1992年8月発行の新潮文庫。
丸谷才一のエッセイ集には、雑誌なり新聞なりに定期連載したものを一冊にまとめたものが多いと思うのだが、この『男ごころ』は、あちこちで少しずつ発表した短文を集めたもののようで、テーマとしては、何となく寄せ鍋風である。試みに目次を開いてみても、
Ⅰ 男ごころ
Ⅱ 外食評論
Ⅲ かなり文学的
Ⅳ 寝言だって日本語
Ⅴ どの部屋にも本
Ⅵ これはおまけです
となっていて、ⅢとⅣについては、収録作のページを明示してあるけれど、他はあまりに短文であるせいか、タイトルを羅列してあるに過ぎない。かなり異例の構成だと思う。
とは言え、そこは丸谷才一であるから、どの一編も、我々の知的好奇心をくすぐり、それをユーモアたっぷりに語ってゆくので、すなわち、ためになって面白い。こういうネタを仕入れておいて、例えば酒席などで披露できたら、どんなに愉快だろうと想像する。残念ながら、せっかくのネタもすぐに忘れてしまうし、酒とともに知的会話を楽しむような友人知己に恵まれてもいないけれど。

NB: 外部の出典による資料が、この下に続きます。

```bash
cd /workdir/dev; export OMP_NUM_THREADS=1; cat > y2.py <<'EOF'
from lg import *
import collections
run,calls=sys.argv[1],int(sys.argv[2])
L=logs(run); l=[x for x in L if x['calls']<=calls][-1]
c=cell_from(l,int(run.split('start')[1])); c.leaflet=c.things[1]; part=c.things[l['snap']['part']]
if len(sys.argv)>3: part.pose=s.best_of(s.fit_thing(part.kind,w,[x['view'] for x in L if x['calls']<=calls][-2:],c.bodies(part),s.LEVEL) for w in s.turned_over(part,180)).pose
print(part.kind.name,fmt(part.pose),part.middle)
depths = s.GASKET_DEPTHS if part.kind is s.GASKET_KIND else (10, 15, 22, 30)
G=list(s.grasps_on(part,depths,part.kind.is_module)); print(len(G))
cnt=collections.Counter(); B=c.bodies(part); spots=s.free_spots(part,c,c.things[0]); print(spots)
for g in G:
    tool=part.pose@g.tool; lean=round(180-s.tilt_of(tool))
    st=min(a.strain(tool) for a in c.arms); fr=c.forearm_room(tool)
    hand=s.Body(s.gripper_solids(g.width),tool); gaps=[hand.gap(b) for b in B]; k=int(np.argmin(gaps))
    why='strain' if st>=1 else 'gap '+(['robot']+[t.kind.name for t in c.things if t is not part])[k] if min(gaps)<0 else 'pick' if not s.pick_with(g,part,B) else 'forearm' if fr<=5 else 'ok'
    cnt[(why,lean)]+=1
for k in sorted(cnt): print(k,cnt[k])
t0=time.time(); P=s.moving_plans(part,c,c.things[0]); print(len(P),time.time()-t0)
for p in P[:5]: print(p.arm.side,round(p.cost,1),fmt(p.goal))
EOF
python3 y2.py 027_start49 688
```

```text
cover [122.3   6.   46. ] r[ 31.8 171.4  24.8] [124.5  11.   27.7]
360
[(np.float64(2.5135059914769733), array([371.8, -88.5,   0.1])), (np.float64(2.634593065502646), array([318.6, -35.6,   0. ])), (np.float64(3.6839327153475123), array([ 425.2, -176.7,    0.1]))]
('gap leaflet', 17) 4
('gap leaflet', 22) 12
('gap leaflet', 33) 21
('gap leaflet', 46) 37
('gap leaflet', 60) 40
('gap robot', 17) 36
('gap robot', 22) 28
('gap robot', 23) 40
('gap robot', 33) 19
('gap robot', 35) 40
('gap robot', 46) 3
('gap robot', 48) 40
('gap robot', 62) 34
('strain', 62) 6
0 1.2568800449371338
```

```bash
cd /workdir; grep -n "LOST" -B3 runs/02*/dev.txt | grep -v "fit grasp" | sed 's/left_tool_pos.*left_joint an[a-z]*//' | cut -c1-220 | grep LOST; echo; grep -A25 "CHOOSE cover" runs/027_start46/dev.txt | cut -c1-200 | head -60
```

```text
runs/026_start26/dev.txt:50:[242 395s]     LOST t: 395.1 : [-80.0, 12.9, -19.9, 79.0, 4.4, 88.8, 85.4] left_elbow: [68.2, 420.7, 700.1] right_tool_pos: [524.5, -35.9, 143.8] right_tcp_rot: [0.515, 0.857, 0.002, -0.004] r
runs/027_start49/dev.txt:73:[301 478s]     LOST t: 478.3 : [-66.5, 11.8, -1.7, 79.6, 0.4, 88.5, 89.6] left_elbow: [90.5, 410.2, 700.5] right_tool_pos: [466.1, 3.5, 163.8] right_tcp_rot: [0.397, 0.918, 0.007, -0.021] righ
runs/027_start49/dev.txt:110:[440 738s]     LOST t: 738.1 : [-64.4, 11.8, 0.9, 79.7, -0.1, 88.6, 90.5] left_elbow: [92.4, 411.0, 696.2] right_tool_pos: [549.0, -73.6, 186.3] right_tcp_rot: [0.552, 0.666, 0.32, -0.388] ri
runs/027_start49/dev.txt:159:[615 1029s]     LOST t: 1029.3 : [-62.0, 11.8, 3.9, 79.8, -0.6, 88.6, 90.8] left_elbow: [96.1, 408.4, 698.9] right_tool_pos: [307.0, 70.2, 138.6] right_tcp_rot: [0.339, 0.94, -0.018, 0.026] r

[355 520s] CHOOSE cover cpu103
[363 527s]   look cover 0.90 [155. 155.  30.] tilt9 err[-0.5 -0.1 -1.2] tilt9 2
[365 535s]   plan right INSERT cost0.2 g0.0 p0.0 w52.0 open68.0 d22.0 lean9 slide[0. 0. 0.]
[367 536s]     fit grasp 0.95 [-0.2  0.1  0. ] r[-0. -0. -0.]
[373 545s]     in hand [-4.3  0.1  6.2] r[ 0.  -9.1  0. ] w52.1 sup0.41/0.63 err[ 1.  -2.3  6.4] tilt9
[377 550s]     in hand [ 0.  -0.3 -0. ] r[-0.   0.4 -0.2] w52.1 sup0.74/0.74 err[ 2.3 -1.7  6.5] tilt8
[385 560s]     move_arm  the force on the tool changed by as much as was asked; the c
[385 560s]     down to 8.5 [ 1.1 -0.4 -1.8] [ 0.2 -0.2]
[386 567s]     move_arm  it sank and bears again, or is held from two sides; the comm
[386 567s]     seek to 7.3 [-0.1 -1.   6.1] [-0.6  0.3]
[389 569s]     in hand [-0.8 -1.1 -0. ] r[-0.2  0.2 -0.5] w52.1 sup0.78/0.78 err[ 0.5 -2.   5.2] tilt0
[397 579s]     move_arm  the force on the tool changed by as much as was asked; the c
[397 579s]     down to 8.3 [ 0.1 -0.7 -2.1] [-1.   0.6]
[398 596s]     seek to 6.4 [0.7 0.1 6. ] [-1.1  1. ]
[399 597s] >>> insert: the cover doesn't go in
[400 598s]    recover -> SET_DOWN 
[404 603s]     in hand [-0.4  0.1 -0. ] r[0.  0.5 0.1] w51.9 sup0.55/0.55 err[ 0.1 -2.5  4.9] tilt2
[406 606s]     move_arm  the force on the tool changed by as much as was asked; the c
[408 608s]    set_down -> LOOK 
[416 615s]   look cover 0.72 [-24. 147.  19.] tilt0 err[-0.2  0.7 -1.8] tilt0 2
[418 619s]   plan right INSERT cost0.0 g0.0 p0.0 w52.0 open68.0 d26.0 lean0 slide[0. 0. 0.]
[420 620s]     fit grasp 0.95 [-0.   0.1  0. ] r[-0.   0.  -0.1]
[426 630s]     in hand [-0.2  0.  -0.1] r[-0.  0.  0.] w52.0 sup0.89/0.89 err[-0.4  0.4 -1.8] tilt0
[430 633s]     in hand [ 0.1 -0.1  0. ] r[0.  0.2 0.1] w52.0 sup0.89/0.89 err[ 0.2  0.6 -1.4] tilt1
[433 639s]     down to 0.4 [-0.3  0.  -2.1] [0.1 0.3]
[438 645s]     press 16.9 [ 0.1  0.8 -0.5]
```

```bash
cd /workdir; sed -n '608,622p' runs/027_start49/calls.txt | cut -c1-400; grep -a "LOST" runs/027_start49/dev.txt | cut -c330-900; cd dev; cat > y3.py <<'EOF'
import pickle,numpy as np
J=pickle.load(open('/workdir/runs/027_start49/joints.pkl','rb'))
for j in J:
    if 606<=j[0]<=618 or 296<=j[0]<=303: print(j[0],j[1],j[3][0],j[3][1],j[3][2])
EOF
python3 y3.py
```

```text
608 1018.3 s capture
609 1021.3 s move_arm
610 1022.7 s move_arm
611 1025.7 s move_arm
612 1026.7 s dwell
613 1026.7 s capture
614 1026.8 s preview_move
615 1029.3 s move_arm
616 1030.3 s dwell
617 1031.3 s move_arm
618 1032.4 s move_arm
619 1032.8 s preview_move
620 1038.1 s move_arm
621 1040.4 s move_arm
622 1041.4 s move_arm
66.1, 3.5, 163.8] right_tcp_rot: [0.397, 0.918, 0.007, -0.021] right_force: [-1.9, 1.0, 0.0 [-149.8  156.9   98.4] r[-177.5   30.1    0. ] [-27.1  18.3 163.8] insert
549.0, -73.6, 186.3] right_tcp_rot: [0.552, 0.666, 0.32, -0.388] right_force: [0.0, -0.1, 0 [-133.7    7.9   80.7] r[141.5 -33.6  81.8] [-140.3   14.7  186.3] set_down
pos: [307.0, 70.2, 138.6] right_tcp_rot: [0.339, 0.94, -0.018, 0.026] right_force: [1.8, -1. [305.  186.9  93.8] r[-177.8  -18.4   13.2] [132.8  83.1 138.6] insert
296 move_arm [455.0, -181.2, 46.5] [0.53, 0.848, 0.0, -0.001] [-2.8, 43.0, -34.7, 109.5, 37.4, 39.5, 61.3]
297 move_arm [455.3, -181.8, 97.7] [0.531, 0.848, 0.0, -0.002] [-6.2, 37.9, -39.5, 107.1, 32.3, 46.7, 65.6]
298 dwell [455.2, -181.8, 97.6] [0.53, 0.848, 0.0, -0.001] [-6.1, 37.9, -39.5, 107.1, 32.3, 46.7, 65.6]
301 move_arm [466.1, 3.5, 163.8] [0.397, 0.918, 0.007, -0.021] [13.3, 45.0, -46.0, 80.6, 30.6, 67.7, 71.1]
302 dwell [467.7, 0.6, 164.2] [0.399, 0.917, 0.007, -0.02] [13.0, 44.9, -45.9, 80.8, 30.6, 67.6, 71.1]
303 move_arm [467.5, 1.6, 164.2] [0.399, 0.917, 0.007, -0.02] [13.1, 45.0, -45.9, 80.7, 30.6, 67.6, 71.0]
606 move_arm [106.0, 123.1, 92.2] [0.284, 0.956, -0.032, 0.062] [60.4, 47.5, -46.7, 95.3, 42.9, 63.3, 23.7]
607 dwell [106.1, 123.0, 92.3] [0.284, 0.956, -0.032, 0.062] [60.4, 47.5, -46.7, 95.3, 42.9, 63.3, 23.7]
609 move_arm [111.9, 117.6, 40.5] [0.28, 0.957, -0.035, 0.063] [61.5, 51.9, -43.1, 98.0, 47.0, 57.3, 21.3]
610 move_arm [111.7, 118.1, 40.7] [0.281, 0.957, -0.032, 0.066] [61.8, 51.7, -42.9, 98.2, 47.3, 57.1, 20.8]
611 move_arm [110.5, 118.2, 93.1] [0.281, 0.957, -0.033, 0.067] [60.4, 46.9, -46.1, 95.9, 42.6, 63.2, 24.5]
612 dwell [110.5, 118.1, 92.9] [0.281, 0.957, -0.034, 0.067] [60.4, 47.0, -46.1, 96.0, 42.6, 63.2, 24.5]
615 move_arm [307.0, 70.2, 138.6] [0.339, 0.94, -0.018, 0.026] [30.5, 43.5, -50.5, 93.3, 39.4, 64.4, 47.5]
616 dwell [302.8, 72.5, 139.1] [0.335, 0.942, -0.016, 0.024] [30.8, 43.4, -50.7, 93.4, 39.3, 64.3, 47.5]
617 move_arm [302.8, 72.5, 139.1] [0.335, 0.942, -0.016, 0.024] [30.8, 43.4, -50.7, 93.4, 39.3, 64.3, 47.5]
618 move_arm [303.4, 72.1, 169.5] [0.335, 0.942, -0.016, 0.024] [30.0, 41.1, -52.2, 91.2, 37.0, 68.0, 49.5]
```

なかでも、つい笑い転げてしまったのは、『かなり文学的』の中に収録されている『じっと絵を見る』であった。山藤章二氏との対話に始まり、似顔絵を描かれる方の反応に話が及んでゆく。周知のように、同氏の似顔絵は本人の特徴を実によく捉えているし、やや毒気も加味されているように見えるので、描かれた当人としては、冗談だと笑って済ますこともできないようである。描かれる立場の丸谷才一とのギャップが、機微溢れる掛合いとなっていて、どうにも笑えてしまう。
余談になるが、予想通り丸谷才一の個人全集が文藝春秋から刊行となり、書店でその現物と全容を確認してみたものの、やはり自分が愛するこうした雑文類の収録は少ないようで、残念な気がした。もちろん小説家・評論家としての顔が表であろうけれど、著者は雑文家・エッセイストとしても類まれな才能を発揮し、全力で傾注していたとも思う。それらが全集から洩れて、やがて散逸してゆくとしたら、あまりにも惜しいことだと思うのだ。
おかげさまで、わが家には相当数の文庫本が残っているので、折に触れて楽しみたいと思う。